Mentre impartiva gli ordini, il capitano si spostò nel mezzanino. Alla luce danzante della fiamma, tutto sembrava in perfetto ordine: non era una casa abbandonata in tutta fretta e neppure un immobile sistemato nella previsione di rimanere chiuso per molto tempo. Piuttosto, sembrava che gli occupanti fossero usciti temporaneamente, con l’intenzione di rientrarvi dopo poco.
Gli uomini lo seguirono all’interno del locale, ammobiliato con splendidi arredi dorati, stoviglie d’argento che brillavano sulle credenze e panneggi pregiati alle pareti. Alcuni sollevarono i cuscini del divano a pozzetto e spostarono mobili, altri cominciarono a perquisire i cassetti di un trumeau laccato.
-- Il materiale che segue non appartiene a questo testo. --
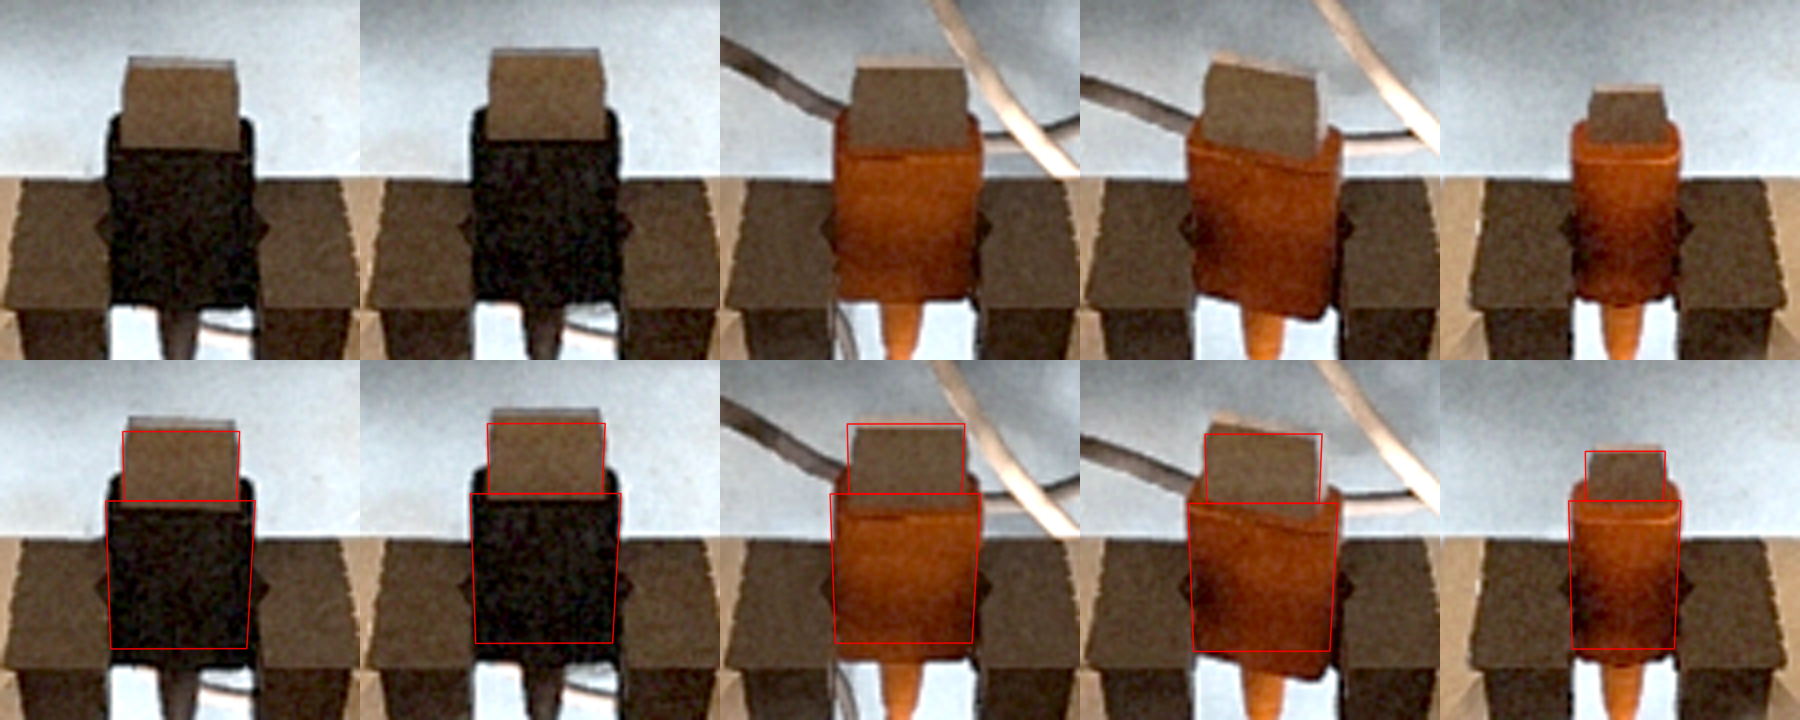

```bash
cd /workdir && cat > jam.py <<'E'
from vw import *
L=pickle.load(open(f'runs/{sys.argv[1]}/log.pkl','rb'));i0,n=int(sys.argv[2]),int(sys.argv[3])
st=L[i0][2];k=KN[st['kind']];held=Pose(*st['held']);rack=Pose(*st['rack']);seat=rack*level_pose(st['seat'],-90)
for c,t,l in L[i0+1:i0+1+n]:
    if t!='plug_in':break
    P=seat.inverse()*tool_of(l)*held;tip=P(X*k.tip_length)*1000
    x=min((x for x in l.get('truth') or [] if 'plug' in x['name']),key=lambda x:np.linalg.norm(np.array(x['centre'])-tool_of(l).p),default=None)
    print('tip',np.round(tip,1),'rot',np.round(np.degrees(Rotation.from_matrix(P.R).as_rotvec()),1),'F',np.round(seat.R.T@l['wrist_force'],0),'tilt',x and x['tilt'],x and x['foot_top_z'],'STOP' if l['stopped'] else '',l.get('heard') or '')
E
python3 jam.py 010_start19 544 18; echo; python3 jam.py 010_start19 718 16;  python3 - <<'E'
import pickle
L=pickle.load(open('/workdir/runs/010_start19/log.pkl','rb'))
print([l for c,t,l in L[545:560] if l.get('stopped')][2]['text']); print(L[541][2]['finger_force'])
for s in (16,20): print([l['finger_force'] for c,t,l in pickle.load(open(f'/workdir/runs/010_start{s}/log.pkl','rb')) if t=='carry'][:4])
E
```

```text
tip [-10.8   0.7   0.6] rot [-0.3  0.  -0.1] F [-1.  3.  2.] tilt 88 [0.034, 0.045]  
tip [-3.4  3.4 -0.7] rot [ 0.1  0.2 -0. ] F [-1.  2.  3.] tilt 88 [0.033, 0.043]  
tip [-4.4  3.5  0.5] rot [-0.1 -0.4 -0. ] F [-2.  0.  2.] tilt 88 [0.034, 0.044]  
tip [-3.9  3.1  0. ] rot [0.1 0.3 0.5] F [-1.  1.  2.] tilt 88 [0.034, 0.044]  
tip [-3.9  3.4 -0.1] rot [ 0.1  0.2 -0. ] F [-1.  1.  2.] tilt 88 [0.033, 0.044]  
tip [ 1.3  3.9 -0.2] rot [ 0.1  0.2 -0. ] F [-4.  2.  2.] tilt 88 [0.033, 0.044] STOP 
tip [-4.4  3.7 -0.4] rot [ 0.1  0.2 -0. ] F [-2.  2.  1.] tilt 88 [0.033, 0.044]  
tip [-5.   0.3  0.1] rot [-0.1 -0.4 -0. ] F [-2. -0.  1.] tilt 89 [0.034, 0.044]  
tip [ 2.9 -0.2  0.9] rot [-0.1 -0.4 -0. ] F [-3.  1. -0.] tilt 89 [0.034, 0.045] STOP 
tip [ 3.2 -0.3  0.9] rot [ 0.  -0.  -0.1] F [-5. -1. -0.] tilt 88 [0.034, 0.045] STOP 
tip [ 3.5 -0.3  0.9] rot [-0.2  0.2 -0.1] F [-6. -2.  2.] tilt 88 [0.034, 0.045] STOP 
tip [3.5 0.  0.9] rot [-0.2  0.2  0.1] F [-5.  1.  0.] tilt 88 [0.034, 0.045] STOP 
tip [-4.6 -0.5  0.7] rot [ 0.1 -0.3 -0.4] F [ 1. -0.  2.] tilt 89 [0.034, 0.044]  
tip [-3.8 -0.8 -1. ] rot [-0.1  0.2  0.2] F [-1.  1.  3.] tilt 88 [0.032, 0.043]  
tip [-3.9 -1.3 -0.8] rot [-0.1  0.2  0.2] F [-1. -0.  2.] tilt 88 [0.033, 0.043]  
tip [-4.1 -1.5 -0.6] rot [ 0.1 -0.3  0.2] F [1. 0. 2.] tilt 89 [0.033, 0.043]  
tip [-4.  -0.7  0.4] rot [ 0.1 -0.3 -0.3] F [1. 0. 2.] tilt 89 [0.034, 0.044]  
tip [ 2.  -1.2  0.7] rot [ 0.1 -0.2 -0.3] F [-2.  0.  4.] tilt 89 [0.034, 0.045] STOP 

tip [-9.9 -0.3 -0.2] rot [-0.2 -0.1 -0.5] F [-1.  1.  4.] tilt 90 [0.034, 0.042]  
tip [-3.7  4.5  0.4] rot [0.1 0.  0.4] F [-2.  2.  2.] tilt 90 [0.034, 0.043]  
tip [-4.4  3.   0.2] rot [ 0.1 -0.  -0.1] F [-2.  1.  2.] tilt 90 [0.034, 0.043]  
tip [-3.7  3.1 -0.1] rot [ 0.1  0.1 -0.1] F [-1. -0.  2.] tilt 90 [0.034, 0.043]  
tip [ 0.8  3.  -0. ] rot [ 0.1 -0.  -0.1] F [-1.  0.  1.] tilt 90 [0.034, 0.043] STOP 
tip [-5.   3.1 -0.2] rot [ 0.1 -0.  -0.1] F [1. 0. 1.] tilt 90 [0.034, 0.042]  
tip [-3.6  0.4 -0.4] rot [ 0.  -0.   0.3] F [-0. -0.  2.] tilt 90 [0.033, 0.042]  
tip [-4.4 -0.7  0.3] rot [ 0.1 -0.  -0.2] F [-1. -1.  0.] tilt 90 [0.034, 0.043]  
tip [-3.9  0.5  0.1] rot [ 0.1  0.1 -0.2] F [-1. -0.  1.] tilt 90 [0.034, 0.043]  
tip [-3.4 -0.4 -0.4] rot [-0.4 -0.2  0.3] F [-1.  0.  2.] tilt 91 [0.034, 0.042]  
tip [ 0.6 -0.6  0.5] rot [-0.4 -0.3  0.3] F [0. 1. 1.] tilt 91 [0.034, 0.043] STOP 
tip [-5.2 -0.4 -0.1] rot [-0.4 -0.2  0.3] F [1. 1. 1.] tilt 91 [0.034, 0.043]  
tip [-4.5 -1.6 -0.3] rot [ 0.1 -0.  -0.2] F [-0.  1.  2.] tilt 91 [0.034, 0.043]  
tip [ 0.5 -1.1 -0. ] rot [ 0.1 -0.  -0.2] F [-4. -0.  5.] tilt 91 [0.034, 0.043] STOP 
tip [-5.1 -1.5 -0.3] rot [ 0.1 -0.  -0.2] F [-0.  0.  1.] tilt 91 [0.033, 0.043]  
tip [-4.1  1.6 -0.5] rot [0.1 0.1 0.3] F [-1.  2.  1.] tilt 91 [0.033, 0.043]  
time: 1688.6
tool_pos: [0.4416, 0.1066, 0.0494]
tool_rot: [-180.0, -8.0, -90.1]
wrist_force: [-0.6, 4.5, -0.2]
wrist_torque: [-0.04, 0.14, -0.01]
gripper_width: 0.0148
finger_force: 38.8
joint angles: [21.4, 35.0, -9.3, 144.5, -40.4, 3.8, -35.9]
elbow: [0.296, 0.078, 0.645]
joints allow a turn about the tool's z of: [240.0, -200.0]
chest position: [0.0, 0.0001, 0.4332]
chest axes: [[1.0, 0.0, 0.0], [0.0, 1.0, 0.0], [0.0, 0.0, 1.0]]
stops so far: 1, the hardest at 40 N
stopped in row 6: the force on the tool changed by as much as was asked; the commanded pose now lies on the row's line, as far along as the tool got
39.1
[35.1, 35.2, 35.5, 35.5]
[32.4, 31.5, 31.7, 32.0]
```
«Dobbiamo trovare le scale che portano al seminterrato», precisò ai birri. Le parole di Grimaldi, circa l’esistenza del cosiddetto marchingegno, per quanto folli, lo incuriosivano. Era davvero possibile che esistesse un macchinario in grado di poter leggere un libro in miniatura tramite un sistema di specchi? A prescindere dal contenuto del libro, era proprio su questo che rimaneva più scettico…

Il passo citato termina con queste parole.